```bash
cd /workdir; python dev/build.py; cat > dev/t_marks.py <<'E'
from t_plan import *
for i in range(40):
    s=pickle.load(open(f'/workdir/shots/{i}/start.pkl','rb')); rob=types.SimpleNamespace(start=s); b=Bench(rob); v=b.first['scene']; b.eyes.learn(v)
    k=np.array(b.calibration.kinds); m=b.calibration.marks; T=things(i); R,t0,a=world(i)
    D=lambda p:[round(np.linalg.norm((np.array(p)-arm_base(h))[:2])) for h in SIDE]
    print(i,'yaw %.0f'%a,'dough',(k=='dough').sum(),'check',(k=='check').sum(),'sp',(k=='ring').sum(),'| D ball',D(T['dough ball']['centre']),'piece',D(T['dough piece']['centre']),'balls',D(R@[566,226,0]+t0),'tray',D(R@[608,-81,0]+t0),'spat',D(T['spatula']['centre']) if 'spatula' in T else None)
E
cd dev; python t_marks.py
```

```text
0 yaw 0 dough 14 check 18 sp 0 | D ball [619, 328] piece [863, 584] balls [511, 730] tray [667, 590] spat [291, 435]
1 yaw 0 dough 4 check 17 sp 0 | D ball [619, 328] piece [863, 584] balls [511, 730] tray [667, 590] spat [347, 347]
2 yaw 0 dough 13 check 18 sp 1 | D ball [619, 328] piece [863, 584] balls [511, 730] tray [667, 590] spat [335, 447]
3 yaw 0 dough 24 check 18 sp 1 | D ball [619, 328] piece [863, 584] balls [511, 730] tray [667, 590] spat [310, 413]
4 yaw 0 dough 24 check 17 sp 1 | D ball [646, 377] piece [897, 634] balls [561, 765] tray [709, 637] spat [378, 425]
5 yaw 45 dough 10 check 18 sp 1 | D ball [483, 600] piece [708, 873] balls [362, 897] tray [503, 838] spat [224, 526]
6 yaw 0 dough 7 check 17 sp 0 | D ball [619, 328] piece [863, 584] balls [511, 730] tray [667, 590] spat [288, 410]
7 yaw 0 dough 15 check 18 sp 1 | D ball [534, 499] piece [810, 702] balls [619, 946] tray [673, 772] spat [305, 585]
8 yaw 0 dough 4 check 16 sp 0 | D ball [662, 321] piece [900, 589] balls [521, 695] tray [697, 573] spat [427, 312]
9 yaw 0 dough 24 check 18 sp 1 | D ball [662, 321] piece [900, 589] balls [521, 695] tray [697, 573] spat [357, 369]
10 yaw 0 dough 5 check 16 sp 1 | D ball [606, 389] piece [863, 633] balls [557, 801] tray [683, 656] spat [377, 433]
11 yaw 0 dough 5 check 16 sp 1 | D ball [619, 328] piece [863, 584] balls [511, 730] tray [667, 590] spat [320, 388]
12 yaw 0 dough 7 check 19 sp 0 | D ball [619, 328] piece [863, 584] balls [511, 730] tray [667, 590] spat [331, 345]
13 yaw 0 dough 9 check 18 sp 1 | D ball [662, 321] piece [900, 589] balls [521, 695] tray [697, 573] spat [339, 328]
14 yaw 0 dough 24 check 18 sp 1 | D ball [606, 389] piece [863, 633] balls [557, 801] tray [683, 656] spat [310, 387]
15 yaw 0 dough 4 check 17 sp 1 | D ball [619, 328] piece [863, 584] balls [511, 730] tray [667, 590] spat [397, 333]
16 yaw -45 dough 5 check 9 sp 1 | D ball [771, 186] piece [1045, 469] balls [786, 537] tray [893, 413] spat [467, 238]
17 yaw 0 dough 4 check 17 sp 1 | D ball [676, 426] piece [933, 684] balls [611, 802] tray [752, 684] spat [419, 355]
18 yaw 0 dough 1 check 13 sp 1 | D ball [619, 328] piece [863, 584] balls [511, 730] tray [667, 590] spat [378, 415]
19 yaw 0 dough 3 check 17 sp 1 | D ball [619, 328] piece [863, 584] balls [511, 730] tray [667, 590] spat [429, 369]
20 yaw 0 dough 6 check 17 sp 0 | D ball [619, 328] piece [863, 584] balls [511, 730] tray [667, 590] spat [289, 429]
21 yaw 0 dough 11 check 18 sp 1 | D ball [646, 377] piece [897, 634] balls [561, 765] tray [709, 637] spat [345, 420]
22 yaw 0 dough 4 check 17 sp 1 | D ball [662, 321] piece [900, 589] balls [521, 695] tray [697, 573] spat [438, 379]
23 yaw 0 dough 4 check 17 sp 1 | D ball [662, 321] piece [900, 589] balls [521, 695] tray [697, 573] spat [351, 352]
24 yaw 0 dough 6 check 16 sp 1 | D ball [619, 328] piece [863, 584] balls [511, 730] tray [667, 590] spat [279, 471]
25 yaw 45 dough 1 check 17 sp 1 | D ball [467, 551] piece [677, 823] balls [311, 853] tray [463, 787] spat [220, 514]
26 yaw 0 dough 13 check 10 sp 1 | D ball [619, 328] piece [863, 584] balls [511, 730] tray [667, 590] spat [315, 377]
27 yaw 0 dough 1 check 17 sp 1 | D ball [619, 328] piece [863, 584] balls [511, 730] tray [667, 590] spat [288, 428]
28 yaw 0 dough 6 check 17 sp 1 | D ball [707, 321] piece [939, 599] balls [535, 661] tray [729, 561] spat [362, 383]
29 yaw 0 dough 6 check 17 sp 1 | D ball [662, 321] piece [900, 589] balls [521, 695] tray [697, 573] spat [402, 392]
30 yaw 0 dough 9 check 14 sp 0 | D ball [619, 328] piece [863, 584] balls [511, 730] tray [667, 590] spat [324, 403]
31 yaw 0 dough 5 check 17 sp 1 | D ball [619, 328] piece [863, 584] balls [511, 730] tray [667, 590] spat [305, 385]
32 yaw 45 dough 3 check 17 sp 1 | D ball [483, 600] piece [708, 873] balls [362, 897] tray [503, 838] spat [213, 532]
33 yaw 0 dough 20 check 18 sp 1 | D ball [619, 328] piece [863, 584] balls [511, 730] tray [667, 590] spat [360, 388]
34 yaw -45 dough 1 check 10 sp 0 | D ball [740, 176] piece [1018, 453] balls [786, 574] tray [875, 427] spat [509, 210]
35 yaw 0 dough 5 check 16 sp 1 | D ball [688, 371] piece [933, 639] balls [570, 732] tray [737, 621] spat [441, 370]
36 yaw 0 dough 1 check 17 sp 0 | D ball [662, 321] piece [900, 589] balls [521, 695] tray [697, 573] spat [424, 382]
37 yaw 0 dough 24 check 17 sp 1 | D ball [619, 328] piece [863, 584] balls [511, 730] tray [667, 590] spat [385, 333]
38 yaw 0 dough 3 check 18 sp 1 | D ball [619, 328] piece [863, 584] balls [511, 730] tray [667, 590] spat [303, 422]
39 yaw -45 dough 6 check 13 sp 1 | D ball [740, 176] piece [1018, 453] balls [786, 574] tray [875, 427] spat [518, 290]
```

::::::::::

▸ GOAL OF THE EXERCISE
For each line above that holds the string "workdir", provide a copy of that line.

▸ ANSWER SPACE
cd /workdir; python dev/build.py; cat > dev/t_marks.py <<'E'
    s=pickle.load(open(f'/workdir/shots/{i}/start.pkl','rb')); rob=types.SimpleNamespace(start=s); b=Bench(rob); v=b.first['scene']; b.eyes.learn(v)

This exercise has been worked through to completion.